Something very odd happened to me on Saturday. I found myself almost supporting Chelski.
I know why it happened. First, I can’t stand the herd mentality that has seen most of the press and a large chunk of Chelski’s own fans writing off their current manager, Avram Grant, as a pale shadow of the ‘Special One’, Jose Mourinho, whose ego was too big for Stamford Bridge and quit as soon as the going got a little tough.
And second, they were playing Man Utd.
It’s not just that I’m a paid up supporter of the ‘Anyone But Man U’ fan club; I’m also a card-carrying member of the ABC club too.

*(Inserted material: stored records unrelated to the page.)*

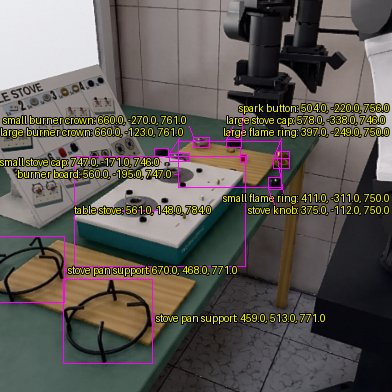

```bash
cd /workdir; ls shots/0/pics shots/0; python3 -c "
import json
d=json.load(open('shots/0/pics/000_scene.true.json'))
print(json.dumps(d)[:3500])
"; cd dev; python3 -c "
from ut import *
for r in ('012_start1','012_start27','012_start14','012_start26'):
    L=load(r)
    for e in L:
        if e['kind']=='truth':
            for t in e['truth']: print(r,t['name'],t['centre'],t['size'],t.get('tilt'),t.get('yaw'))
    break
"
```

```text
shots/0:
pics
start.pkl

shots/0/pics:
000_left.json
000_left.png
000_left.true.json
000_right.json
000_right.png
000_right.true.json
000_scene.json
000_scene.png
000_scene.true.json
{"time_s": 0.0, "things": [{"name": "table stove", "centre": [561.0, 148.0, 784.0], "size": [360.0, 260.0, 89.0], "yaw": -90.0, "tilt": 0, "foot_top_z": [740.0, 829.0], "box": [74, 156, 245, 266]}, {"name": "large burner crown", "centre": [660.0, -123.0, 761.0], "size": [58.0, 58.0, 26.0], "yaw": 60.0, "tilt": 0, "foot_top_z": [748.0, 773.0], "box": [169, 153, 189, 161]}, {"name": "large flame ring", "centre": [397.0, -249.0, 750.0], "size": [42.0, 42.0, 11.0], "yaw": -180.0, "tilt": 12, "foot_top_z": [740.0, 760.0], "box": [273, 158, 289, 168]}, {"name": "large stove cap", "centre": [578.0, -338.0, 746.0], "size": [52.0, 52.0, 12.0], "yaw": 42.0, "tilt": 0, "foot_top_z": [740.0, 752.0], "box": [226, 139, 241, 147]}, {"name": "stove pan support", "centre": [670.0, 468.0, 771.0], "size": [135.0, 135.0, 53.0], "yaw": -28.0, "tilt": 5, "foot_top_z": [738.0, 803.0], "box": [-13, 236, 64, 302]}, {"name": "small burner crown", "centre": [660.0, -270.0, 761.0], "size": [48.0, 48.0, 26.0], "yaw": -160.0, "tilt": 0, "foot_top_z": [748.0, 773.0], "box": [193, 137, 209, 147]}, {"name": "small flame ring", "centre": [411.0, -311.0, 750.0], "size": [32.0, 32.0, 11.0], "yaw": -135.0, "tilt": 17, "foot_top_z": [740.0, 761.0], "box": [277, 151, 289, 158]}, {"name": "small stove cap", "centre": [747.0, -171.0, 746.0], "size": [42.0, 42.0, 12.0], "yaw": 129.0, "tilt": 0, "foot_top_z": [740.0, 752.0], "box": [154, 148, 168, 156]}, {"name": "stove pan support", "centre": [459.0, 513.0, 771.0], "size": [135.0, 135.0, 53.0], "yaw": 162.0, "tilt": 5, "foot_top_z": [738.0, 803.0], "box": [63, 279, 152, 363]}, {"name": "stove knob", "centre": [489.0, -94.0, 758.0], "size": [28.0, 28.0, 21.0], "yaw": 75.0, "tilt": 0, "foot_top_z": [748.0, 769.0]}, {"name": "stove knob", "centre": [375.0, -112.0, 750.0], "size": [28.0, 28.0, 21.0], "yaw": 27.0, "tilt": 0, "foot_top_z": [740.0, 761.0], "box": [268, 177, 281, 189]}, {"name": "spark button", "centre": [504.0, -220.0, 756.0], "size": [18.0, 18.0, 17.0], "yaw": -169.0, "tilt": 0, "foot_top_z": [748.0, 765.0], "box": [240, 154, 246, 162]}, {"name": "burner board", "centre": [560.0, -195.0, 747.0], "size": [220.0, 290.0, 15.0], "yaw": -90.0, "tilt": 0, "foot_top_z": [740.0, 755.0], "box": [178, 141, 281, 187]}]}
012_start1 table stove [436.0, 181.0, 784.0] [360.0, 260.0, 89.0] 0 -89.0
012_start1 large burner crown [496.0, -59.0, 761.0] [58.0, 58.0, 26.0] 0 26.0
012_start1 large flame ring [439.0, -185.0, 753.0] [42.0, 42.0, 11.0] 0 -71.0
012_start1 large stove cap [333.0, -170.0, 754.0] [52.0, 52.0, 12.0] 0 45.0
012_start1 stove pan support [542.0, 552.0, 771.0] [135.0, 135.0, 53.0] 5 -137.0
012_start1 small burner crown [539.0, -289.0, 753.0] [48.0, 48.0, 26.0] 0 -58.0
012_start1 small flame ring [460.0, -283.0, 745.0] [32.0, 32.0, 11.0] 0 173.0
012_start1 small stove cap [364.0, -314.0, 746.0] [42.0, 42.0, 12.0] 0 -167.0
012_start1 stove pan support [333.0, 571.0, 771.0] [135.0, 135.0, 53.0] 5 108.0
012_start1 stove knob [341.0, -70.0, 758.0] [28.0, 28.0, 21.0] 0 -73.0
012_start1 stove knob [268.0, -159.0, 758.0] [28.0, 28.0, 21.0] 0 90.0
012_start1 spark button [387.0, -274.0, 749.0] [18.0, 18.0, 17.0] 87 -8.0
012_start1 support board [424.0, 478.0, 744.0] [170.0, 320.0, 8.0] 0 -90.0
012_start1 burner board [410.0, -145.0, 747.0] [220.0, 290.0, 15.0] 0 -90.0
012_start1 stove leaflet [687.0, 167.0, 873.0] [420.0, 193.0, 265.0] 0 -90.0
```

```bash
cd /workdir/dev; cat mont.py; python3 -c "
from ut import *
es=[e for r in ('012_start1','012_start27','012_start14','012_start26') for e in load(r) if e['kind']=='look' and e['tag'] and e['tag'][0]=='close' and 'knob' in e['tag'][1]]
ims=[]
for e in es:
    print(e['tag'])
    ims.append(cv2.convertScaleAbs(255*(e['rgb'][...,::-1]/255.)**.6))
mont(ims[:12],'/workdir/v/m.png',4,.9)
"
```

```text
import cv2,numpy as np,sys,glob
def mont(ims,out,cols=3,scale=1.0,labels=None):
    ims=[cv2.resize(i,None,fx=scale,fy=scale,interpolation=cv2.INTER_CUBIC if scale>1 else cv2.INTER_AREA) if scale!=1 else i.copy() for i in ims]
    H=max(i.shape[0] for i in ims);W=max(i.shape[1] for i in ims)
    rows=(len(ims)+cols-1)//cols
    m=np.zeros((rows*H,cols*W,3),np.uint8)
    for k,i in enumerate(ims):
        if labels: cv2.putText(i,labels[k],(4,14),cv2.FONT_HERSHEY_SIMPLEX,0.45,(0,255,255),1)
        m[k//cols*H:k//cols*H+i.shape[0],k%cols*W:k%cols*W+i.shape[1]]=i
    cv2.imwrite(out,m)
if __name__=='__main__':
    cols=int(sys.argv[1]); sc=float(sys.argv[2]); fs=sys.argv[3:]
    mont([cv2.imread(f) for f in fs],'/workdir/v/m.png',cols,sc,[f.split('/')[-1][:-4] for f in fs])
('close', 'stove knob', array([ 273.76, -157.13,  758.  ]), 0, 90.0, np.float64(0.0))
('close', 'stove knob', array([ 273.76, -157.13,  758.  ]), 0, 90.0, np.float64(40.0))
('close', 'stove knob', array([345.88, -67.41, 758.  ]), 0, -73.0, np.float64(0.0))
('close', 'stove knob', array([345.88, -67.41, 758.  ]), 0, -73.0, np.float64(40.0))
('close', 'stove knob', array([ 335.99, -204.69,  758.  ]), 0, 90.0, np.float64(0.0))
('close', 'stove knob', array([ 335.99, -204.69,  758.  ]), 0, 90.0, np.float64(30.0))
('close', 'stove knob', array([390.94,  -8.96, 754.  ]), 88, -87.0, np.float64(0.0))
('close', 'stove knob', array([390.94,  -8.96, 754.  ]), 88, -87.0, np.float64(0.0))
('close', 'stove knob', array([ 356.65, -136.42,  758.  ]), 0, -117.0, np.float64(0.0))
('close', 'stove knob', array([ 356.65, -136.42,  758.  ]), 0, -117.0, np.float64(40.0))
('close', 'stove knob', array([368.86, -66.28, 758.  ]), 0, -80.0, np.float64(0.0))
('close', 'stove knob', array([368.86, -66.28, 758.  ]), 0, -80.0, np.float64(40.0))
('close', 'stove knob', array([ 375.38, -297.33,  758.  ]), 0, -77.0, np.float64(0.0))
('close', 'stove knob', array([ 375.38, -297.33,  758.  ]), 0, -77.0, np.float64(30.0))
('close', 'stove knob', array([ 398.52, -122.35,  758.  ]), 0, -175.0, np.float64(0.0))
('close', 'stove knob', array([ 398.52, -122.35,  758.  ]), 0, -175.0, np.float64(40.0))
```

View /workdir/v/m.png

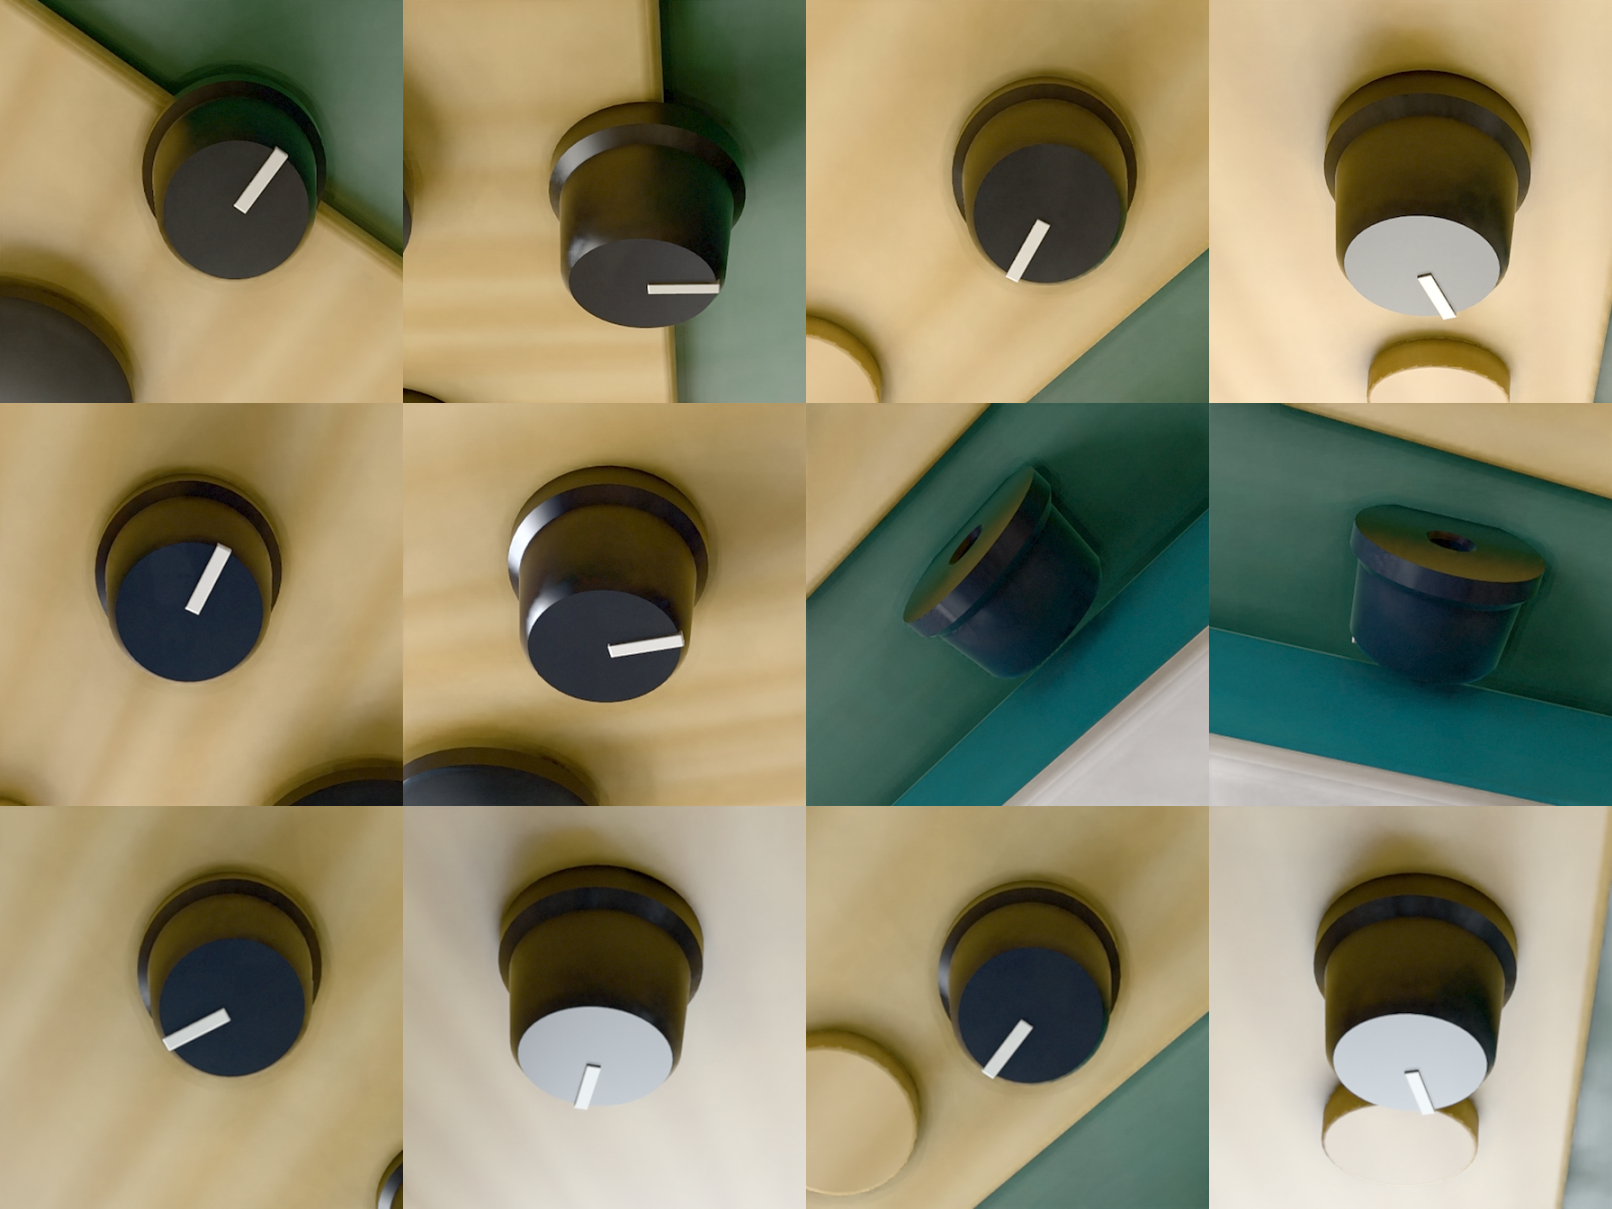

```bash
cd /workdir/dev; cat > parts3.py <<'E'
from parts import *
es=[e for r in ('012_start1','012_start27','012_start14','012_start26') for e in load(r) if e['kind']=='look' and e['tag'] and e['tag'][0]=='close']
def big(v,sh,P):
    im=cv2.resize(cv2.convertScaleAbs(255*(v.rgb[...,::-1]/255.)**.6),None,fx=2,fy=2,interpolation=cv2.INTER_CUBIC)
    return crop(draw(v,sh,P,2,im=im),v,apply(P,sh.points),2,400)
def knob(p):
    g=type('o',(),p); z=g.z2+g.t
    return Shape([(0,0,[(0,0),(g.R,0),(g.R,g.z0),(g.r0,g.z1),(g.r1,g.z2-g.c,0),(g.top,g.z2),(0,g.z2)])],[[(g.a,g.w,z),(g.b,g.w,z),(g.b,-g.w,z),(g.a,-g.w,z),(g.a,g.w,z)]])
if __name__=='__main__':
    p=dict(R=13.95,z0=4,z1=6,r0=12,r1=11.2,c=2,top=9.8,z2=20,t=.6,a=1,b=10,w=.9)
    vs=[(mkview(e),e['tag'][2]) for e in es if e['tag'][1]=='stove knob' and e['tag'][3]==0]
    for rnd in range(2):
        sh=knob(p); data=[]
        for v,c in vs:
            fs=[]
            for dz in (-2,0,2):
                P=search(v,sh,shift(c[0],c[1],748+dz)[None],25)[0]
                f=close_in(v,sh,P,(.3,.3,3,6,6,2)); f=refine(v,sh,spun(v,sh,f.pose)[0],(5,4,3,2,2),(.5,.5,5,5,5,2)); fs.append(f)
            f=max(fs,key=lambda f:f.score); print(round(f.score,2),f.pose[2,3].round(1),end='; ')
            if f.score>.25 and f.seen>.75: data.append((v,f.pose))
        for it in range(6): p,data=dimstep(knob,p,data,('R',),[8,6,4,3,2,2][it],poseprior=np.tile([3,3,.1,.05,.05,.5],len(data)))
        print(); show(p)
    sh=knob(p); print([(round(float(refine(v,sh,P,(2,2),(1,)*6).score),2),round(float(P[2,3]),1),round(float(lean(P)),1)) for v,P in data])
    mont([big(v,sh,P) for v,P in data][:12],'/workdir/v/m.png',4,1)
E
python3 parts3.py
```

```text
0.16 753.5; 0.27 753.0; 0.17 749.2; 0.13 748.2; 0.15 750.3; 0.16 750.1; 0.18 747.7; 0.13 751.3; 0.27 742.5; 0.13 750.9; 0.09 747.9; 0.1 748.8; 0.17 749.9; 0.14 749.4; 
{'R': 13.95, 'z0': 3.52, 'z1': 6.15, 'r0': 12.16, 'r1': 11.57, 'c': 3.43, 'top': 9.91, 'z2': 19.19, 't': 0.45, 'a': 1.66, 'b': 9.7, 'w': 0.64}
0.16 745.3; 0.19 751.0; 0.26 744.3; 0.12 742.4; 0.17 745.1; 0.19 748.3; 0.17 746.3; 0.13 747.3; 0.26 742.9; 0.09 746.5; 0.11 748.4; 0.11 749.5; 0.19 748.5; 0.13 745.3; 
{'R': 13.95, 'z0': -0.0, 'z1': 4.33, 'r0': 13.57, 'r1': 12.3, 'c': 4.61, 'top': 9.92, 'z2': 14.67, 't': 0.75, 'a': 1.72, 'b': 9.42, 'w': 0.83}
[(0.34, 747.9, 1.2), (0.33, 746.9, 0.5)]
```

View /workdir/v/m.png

In any case, along with (cough, choke, splutter, god how it hurts to say these things) Arsenal and Man Utd have been playing the most consistently entertaining football in the Premiership for many a year now, while Chelski have been somewhere on a par with Stoke (can we please not mention it, it’s been hard enough being a Port Vale supporter this season as it is) as the team you’d least like to be watching week in, week out.
No, the main reason for that otherwise unfathomable soft spot for Abramovich’s Harlots is that Sir Alex Ferguson (working-class lad, erstwhile Anti-Nazi League supporter and gum-chewing socialist that he is) has become such a bloody bad loser. His team gets one penalty awarded against them, the first of this Premiership season and a stonewall certain penalty at that, and they’re off kicking walls, stewards and whatever else gets in their way, with Sir Alex leading the charge.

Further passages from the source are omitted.